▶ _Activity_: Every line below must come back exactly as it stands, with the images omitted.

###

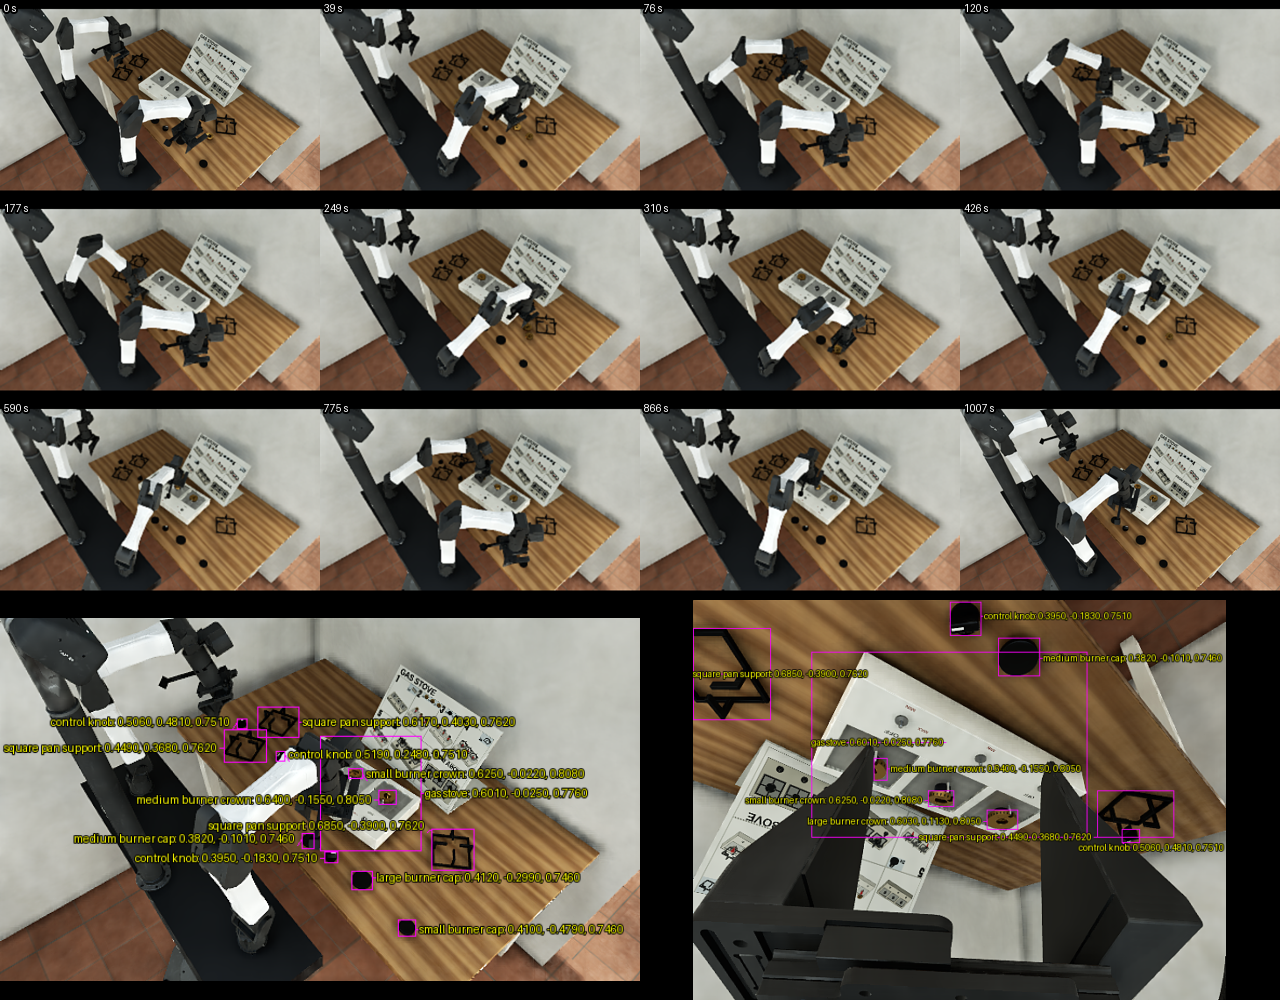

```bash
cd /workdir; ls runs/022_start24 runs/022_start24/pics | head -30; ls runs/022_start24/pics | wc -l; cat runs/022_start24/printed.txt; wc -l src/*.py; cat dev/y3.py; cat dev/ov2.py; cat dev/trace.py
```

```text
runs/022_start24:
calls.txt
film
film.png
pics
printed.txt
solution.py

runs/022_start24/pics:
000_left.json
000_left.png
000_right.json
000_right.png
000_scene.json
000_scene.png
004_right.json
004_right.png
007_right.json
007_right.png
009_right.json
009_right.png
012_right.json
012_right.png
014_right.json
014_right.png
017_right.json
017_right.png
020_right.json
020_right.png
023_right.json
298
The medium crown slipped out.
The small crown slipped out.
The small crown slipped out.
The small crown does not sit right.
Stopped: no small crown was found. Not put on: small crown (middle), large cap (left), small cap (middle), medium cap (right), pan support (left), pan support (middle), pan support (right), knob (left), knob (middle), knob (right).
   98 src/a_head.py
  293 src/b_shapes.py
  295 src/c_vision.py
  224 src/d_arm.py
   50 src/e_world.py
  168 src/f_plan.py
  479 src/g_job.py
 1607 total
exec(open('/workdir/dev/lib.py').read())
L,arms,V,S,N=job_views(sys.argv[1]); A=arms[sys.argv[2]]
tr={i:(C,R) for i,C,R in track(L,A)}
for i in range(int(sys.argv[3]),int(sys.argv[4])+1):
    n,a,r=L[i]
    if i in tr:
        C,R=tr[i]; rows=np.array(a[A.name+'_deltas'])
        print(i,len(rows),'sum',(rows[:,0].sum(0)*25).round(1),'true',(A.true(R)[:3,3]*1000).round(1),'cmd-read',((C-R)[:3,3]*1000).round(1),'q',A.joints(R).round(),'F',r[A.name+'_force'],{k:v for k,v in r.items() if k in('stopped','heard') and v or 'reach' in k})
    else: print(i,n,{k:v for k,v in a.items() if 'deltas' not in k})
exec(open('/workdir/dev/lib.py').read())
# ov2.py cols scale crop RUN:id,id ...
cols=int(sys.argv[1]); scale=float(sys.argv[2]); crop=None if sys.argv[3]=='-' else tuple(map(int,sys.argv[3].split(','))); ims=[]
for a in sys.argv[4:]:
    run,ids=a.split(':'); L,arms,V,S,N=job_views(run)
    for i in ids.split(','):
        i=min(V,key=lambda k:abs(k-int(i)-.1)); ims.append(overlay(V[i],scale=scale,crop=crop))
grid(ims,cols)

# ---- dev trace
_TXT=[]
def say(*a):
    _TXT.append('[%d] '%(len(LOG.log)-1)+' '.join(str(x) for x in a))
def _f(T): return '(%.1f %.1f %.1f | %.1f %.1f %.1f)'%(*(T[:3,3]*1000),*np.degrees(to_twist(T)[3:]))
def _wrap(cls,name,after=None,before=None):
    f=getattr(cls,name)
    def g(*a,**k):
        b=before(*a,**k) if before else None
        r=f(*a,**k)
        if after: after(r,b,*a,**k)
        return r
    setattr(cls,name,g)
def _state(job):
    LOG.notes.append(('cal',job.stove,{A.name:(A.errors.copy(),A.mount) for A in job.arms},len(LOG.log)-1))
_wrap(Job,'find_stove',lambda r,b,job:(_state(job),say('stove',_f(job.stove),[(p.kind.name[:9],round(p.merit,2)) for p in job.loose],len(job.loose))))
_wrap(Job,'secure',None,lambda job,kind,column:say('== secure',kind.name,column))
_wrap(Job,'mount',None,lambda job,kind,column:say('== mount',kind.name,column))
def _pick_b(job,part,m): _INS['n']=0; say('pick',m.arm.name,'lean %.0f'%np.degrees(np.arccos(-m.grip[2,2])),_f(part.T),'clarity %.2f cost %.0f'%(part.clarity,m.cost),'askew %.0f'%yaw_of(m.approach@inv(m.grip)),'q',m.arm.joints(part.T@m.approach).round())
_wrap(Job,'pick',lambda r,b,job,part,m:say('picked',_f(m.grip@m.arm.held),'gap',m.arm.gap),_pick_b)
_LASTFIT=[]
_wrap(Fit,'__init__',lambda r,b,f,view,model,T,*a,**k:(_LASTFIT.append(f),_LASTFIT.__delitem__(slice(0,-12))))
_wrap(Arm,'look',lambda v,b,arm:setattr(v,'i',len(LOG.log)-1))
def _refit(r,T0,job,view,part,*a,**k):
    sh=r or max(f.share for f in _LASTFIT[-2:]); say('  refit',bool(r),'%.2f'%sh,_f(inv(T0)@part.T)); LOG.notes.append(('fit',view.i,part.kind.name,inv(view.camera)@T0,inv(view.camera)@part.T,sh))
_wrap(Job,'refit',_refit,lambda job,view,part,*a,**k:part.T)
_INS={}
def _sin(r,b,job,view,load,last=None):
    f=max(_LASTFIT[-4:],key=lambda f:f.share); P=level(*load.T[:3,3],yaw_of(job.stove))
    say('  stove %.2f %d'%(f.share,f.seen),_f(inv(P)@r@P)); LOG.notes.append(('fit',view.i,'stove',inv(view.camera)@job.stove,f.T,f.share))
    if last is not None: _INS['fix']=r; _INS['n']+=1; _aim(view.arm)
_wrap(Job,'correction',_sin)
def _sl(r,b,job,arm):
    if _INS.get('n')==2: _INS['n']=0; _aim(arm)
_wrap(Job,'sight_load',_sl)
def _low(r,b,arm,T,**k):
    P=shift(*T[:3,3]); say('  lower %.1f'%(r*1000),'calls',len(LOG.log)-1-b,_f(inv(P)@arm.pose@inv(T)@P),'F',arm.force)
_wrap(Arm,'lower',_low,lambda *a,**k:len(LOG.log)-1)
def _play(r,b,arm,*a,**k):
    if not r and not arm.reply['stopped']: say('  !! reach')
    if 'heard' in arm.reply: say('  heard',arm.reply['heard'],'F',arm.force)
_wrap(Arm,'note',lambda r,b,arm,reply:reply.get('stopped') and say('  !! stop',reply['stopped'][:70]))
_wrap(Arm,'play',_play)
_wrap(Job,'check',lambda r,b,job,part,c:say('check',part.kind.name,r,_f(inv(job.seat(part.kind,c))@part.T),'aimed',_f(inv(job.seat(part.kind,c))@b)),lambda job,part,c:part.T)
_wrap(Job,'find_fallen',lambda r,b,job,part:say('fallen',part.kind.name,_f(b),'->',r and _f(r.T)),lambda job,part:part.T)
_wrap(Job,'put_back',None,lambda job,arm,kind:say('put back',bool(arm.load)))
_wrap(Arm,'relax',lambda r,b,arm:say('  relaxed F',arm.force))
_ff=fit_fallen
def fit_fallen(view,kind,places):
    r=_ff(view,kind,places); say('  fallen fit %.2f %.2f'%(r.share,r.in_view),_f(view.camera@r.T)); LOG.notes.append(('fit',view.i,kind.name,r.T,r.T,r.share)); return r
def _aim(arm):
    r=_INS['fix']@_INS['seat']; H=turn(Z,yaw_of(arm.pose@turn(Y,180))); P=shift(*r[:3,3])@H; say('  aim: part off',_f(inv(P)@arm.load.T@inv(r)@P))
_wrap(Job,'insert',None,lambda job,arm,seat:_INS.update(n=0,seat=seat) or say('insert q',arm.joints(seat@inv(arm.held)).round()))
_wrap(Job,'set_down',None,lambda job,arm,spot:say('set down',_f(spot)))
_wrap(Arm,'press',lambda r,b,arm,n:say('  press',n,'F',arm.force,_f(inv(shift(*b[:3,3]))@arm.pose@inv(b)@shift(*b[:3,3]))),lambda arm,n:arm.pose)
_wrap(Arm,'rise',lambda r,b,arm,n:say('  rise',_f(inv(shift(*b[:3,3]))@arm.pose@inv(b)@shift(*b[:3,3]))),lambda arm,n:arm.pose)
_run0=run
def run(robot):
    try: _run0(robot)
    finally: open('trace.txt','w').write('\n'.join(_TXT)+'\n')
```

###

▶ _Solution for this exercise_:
```bash
cd /workdir; ls runs/022_start24 runs/022_start24/pics | head -30; ls runs/022_start24/pics | wc -l; cat runs/022_start24/printed.txt; wc -l src/*.py; cat dev/y3.py; cat dev/ov2.py; cat dev/trace.py
```

```text
runs/022_start24:
calls.txt
film
film.png
pics
printed.txt
solution.py

runs/022_start24/pics:
000_left.json
000_left.png
000_right.json
000_right.png
000_scene.json
000_scene.png
004_right.json
004_right.png
007_right.json
007_right.png
009_right.json
009_right.png
012_right.json
012_right.png
014_right.json
014_right.png
017_right.json
017_right.png
020_right.json
020_right.png
023_right.json
298
The medium crown slipped out.
The small crown slipped out.
The small crown slipped out.
The small crown does not sit right.
Stopped: no small crown was found. Not put on: small crown (middle), large cap (left), small cap (middle), medium cap (right), pan support (left), pan support (middle), pan support (right), knob (left), knob (middle), knob (right).
   98 src/a_head.py
  293 src/b_shapes.py
  295 src/c_vision.py
  224 src/d_arm.py
   50 src/e_world.py
  168 src/f_plan.py
  479 src/g_job.py
 1607 total
exec(open('/workdir/dev/lib.py').read())
L,arms,V,S,N=job_views(sys.argv[1]); A=arms[sys.argv[2]]
tr={i:(C,R) for i,C,R in track(L,A)}
for i in range(int(sys.argv[3]),int(sys.argv[4])+1):
    n,a,r=L[i]
    if i in tr:
        C,R=tr[i]; rows=np.array(a[A.name+'_deltas'])
        print(i,len(rows),'sum',(rows[:,0].sum(0)*25).round(1),'true',(A.true(R)[:3,3]*1000).round(1),'cmd-read',((C-R)[:3,3]*1000).round(1),'q',A.joints(R).round(),'F',r[A.name+'_force'],{k:v for k,v in r.items() if k in('stopped','heard') and v or 'reach' in k})
    else: print(i,n,{k:v for k,v in a.items() if 'deltas' not in k})
exec(open('/workdir/dev/lib.py').read())
# ov2.py cols scale crop RUN:id,id ...
cols=int(sys.argv[1]); scale=float(sys.argv[2]); crop=None if sys.argv[3]=='-' else tuple(map(int,sys.argv[3].split(','))); ims=[]
for a in sys.argv[4:]:
    run,ids=a.split(':'); L,arms,V,S,N=job_views(run)
    for i in ids.split(','):
        i=min(V,key=lambda k:abs(k-int(i)-.1)); ims.append(overlay(V[i],scale=scale,crop=crop))
grid(ims,cols)

# ---- dev trace
_TXT=[]
def say(*a):
    _TXT.append('[%d] '%(len(LOG.log)-1)+' '.join(str(x) for x in a))
def _f(T): return '(%.1f %.1f %.1f | %.1f %.1f %.1f)'%(*(T[:3,3]*1000),*np.degrees(to_twist(T)[3:]))
def _wrap(cls,name,after=None,before=None):
    f=getattr(cls,name)
    def g(*a,**k):
        b=before(*a,**k) if before else None
        r=f(*a,**k)
        if after: after(r,b,*a,**k)
        return r
    setattr(cls,name,g)
def _state(job):
    LOG.notes.append(('cal',job.stove,{A.name:(A.errors.copy(),A.mount) for A in job.arms},len(LOG.log)-1))
_wrap(Job,'find_stove',lambda r,b,job:(_state(job),say('stove',_f(job.stove),[(p.kind.name[:9],round(p.merit,2)) for p in job.loose],len(job.loose))))
_wrap(Job,'secure',None,lambda job,kind,column:say('== secure',kind.name,column))
_wrap(Job,'mount',None,lambda job,kind,column:say('== mount',kind.name,column))
def _pick_b(job,part,m): _INS['n']=0; say('pick',m.arm.name,'lean %.0f'%np.degrees(np.arccos(-m.grip[2,2])),_f(part.T),'clarity %.2f cost %.0f'%(part.clarity,m.cost),'askew %.0f'%yaw_of(m.approach@inv(m.grip)),'q',m.arm.joints(part.T@m.approach).round())
_wrap(Job,'pick',lambda r,b,job,part,m:say('picked',_f(m.grip@m.arm.held),'gap',m.arm.gap),_pick_b)
_LASTFIT=[]
_wrap(Fit,'__init__',lambda r,b,f,view,model,T,*a,**k:(_LASTFIT.append(f),_LASTFIT.__delitem__(slice(0,-12))))
_wrap(Arm,'look',lambda v,b,arm:setattr(v,'i',len(LOG.log)-1))
def _refit(r,T0,job,view,part,*a,**k):
    sh=r or max(f.share for f in _LASTFIT[-2:]); say('  refit',bool(r),'%.2f'%sh,_f(inv(T0)@part.T)); LOG.notes.append(('fit',view.i,part.kind.name,inv(view.camera)@T0,inv(view.camera)@part.T,sh))
_wrap(Job,'refit',_refit,lambda job,view,part,*a,**k:part.T)
_INS={}
def _sin(r,b,job,view,load,last=None):
    f=max(_LASTFIT[-4:],key=lambda f:f.share); P=level(*load.T[:3,3],yaw_of(job.stove))
    say('  stove %.2f %d'%(f.share,f.seen),_f(inv(P)@r@P)); LOG.notes.append(('fit',view.i,'stove',inv(view.camera)@job.stove,f.T,f.share))
    if last is not None: _INS['fix']=r; _INS['n']+=1; _aim(view.arm)
_wrap(Job,'correction',_sin)
def _sl(r,b,job,arm):
    if _INS.get('n')==2: _INS['n']=0; _aim(arm)
_wrap(Job,'sight_load',_sl)
def _low(r,b,arm,T,**k):
    P=shift(*T[:3,3]); say('  lower %.1f'%(r*1000),'calls',len(LOG.log)-1-b,_f(inv(P)@arm.pose@inv(T)@P),'F',arm.force)
_wrap(Arm,'lower',_low,lambda *a,**k:len(LOG.log)-1)
def _play(r,b,arm,*a,**k):
    if not r and not arm.reply['stopped']: say('  !! reach')
    if 'heard' in arm.reply: say('  heard',arm.reply['heard'],'F',arm.force)
_wrap(Arm,'note',lambda r,b,arm,reply:reply.get('stopped') and say('  !! stop',reply['stopped'][:70]))
_wrap(Arm,'play',_play)
_wrap(Job,'check',lambda r,b,job,part,c:say('check',part.kind.name,r,_f(inv(job.seat(part.kind,c))@part.T),'aimed',_f(inv(job.seat(part.kind,c))@b)),lambda job,part,c:part.T)
_wrap(Job,'find_fallen',lambda r,b,job,part:say('fallen',part.kind.name,_f(b),'->',r and _f(r.T)),lambda job,part:part.T)
_wrap(Job,'put_back',None,lambda job,arm,kind:say('put back',bool(arm.load)))
_wrap(Arm,'relax',lambda r,b,arm:say('  relaxed F',arm.force))
_ff=fit_fallen
def fit_fallen(view,kind,places):
    r=_ff(view,kind,places); say('  fallen fit %.2f %.2f'%(r.share,r.in_view),_f(view.camera@r.T)); LOG.notes.append(('fit',view.i,kind.name,r.T,r.T,r.share)); return r
def _aim(arm):
    r=_INS['fix']@_INS['seat']; H=turn(Z,yaw_of(arm.pose@turn(Y,180))); P=shift(*r[:3,3])@H; say('  aim: part off',_f(inv(P)@arm.load.T@inv(r)@P))
_wrap(Job,'insert',None,lambda job,arm,seat:_INS.update(n=0,seat=seat) or say('insert q',arm.joints(seat@inv(arm.held)).round()))
_wrap(Job,'set_down',None,lambda job,arm,spot:say('set down',_f(spot)))
_wrap(Arm,'press',lambda r,b,arm,n:say('  press',n,'F',arm.force,_f(inv(shift(*b[:3,3]))@arm.pose@inv(b)@shift(*b[:3,3]))),lambda arm,n:arm.pose)
_wrap(Arm,'rise',lambda r,b,arm,n:say('  rise',_f(inv(shift(*b[:3,3]))@arm.pose@inv(b)@shift(*b[:3,3]))),lambda arm,n:arm.pose)
_run0=run
def run(robot):
    try: _run0(robot)
    finally: open('trace.txt','w').write('\n'.join(_TXT)+'\n')
```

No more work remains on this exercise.